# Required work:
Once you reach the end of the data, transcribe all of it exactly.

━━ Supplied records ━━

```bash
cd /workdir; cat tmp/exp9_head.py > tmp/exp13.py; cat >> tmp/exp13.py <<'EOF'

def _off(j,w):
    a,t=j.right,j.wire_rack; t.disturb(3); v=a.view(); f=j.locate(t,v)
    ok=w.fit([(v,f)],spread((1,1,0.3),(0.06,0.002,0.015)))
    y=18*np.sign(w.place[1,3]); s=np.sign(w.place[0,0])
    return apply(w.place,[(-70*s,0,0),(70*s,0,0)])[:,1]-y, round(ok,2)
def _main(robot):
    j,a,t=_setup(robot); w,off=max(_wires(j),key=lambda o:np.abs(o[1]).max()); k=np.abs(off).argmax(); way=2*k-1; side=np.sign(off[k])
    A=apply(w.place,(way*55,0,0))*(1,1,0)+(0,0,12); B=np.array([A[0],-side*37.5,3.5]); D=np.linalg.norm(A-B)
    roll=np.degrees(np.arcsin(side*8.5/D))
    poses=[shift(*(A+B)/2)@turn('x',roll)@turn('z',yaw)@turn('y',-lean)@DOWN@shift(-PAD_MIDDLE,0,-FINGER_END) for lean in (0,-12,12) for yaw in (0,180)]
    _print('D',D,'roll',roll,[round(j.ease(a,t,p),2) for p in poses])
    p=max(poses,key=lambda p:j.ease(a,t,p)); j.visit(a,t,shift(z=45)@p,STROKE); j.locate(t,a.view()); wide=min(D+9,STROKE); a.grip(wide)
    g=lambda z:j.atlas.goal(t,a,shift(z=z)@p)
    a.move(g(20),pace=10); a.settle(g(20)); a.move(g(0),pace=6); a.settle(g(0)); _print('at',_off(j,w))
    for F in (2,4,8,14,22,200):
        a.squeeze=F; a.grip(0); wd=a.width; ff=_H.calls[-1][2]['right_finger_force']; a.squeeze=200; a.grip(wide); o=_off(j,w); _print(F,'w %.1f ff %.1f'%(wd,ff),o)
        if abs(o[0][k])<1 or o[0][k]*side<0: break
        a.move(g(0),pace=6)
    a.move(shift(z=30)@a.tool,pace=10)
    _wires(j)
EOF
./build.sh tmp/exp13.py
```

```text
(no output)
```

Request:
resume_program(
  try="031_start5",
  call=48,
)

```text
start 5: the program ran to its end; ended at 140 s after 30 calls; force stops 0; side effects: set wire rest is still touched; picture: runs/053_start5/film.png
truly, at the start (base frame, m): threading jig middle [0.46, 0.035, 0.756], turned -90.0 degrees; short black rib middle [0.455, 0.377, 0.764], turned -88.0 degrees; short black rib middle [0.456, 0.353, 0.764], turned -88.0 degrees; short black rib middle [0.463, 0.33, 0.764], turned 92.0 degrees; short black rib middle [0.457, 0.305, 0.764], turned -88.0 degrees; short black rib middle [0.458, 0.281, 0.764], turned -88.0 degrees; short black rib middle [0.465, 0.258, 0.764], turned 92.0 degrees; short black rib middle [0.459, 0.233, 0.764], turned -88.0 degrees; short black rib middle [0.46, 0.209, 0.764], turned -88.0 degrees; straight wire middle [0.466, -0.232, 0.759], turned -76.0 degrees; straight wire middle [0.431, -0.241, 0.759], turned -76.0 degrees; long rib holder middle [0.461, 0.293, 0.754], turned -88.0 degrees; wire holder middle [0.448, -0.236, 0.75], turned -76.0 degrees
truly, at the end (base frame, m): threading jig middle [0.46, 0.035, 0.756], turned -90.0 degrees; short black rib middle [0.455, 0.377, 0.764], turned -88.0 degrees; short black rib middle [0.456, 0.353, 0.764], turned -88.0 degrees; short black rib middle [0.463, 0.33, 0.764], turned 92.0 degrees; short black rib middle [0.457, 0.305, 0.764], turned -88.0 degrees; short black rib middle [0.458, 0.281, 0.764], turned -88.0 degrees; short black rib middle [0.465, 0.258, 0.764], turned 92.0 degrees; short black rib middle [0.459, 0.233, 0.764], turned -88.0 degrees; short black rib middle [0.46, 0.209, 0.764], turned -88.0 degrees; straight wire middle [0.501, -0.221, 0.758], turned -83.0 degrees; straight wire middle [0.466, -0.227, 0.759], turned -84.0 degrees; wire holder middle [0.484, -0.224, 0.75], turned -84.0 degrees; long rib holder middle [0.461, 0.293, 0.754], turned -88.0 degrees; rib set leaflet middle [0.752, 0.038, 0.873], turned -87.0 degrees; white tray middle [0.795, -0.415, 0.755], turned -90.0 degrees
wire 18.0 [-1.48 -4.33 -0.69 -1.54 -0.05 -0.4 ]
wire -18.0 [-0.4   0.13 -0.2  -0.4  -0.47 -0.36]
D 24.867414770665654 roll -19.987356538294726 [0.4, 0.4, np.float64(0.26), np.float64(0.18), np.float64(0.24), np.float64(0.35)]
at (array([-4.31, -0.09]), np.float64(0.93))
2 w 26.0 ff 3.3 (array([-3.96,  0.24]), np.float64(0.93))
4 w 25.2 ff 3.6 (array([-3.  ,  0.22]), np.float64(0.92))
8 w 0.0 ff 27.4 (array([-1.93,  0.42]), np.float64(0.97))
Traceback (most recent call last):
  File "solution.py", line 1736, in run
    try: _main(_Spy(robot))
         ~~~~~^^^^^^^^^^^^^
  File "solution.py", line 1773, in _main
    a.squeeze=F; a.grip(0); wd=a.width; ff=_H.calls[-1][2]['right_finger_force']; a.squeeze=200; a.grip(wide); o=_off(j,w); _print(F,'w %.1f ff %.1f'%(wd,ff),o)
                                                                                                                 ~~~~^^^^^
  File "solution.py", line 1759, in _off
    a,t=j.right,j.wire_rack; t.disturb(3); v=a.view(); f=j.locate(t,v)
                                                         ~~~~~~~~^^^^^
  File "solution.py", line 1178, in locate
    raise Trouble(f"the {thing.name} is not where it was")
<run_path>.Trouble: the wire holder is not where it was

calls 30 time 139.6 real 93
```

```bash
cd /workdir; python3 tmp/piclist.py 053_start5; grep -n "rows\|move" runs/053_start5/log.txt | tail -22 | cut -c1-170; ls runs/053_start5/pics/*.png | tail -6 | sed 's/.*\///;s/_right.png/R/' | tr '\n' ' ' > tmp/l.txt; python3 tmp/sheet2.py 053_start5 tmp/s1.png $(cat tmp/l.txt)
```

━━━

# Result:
```bash
cd /workdir; cat tmp/exp9_head.py > tmp/exp13.py; cat >> tmp/exp13.py <<'EOF'

def _off(j,w):
    a,t=j.right,j.wire_rack; t.disturb(3); v=a.view(); f=j.locate(t,v)
    ok=w.fit([(v,f)],spread((1,1,0.3),(0.06,0.002,0.015)))
    y=18*np.sign(w.place[1,3]); s=np.sign(w.place[0,0])
    return apply(w.place,[(-70*s,0,0),(70*s,0,0)])[:,1]-y, round(ok,2)
def _main(robot):
    j,a,t=_setup(robot); w,off=max(_wires(j),key=lambda o:np.abs(o[1]).max()); k=np.abs(off).argmax(); way=2*k-1; side=np.sign(off[k])
    A=apply(w.place,(way*55,0,0))*(1,1,0)+(0,0,12); B=np.array([A[0],-side*37.5,3.5]); D=np.linalg.norm(A-B)
    roll=np.degrees(np.arcsin(side*8.5/D))
    poses=[shift(*(A+B)/2)@turn('x',roll)@turn('z',yaw)@turn('y',-lean)@DOWN@shift(-PAD_MIDDLE,0,-FINGER_END) for lean in (0,-12,12) for yaw in (0,180)]
    _print('D',D,'roll',roll,[round(j.ease(a,t,p),2) for p in poses])
    p=max(poses,key=lambda p:j.ease(a,t,p)); j.visit(a,t,shift(z=45)@p,STROKE); j.locate(t,a.view()); wide=min(D+9,STROKE); a.grip(wide)
    g=lambda z:j.atlas.goal(t,a,shift(z=z)@p)
    a.move(g(20),pace=10); a.settle(g(20)); a.move(g(0),pace=6); a.settle(g(0)); _print('at',_off(j,w))
    for F in (2,4,8,14,22,200):
        a.squeeze=F; a.grip(0); wd=a.width; ff=_H.calls[-1][2]['right_finger_force']; a.squeeze=200; a.grip(wide); o=_off(j,w); _print(F,'w %.1f ff %.1f'%(wd,ff),o)
        if abs(o[0][k])<1 or o[0][k]*side<0: break
        a.move(g(0),pace=6)
    a.move(shift(z=30)@a.tool,pace=10)
    _wires(j)
EOF
./build.sh tmp/exp13.py
```

```text
(no output)
```

Request:
resume_program(
  try="031_start5",
  call=48,
)

```text
start 5: the program ran to its end; ended at 140 s after 30 calls; force stops 0; side effects: set wire rest is still touched; picture: runs/053_start5/film.png
truly, at the start (base frame, m): threading jig middle [0.46, 0.035, 0.756], turned -90.0 degrees; short black rib middle [0.455, 0.377, 0.764], turned -88.0 degrees; short black rib middle [0.456, 0.353, 0.764], turned -88.0 degrees; short black rib middle [0.463, 0.33, 0.764], turned 92.0 degrees; short black rib middle [0.457, 0.305, 0.764], turned -88.0 degrees; short black rib middle [0.458, 0.281, 0.764], turned -88.0 degrees; short black rib middle [0.465, 0.258, 0.764], turned 92.0 degrees; short black rib middle [0.459, 0.233, 0.764], turned -88.0 degrees; short black rib middle [0.46, 0.209, 0.764], turned -88.0 degrees; straight wire middle [0.466, -0.232, 0.759], turned -76.0 degrees; straight wire middle [0.431, -0.241, 0.759], turned -76.0 degrees; long rib holder middle [0.461, 0.293, 0.754], turned -88.0 degrees; wire holder middle [0.448, -0.236, 0.75], turned -76.0 degrees
truly, at the end (base frame, m): threading jig middle [0.46, 0.035, 0.756], turned -90.0 degrees; short black rib middle [0.455, 0.377, 0.764], turned -88.0 degrees; short black rib middle [0.456, 0.353, 0.764], turned -88.0 degrees; short black rib middle [0.463, 0.33, 0.764], turned 92.0 degrees; short black rib middle [0.457, 0.305, 0.764], turned -88.0 degrees; short black rib middle [0.458, 0.281, 0.764], turned -88.0 degrees; short black rib middle [0.465, 0.258, 0.764], turned 92.0 degrees; short black rib middle [0.459, 0.233, 0.764], turned -88.0 degrees; short black rib middle [0.46, 0.209, 0.764], turned -88.0 degrees; straight wire middle [0.501, -0.221, 0.758], turned -83.0 degrees; straight wire middle [0.466, -0.227, 0.759], turned -84.0 degrees; wire holder middle [0.484, -0.224, 0.75], turned -84.0 degrees; long rib holder middle [0.461, 0.293, 0.754], turned -88.0 degrees; rib set leaflet middle [0.752, 0.038, 0.873], turned -87.0 degrees; white tray middle [0.795, -0.415, 0.755], turned -90.0 degrees
wire 18.0 [-1.48 -4.33 -0.69 -1.54 -0.05 -0.4 ]
wire -18.0 [-0.4   0.13 -0.2  -0.4  -0.47 -0.36]
D 24.867414770665654 roll -19.987356538294726 [0.4, 0.4, np.float64(0.26), np.float64(0.18), np.float64(0.24), np.float64(0.35)]
at (array([-4.31, -0.09]), np.float64(0.93))
2 w 26.0 ff 3.3 (array([-3.96,  0.24]), np.float64(0.93))
4 w 25.2 ff 3.6 (array([-3.  ,  0.22]), np.float64(0.92))
8 w 0.0 ff 27.4 (array([-1.93,  0.42]), np.float64(0.97))
Traceback (most recent call last):
  File "solution.py", line 1736, in run
    try: _main(_Spy(robot))
         ~~~~~^^^^^^^^^^^^^
  File "solution.py", line 1773, in _main
    a.squeeze=F; a.grip(0); wd=a.width; ff=_H.calls[-1][2]['right_finger_force']; a.squeeze=200; a.grip(wide); o=_off(j,w); _print(F,'w %.1f ff %.1f'%(wd,ff),o)
                                                                                                                 ~~~~^^^^^
  File "solution.py", line 1759, in _off
    a,t=j.right,j.wire_rack; t.disturb(3); v=a.view(); f=j.locate(t,v)
                                                         ~~~~~~~~^^^^^
  File "solution.py", line 1178, in locate
    raise Trouble(f"the {thing.name} is not where it was")
<run_path>.Trouble: the wire holder is not where it was

calls 30 time 139.6 real 93
```

```bash
cd /workdir; python3 tmp/piclist.py 053_start5; grep -n "rows\|move" runs/053_start5/log.txt | tail -22 | cut -c1-170; ls runs/053_start5/pics/*.png | tail -6 | sed 's/.*\///;s/_right.png/R/' | tr '\n' ' ' > tmp/l.txt; python3 tmp/sheet2.py 053_start5 tmp/s1.png $(cat tmp/l.txt)
```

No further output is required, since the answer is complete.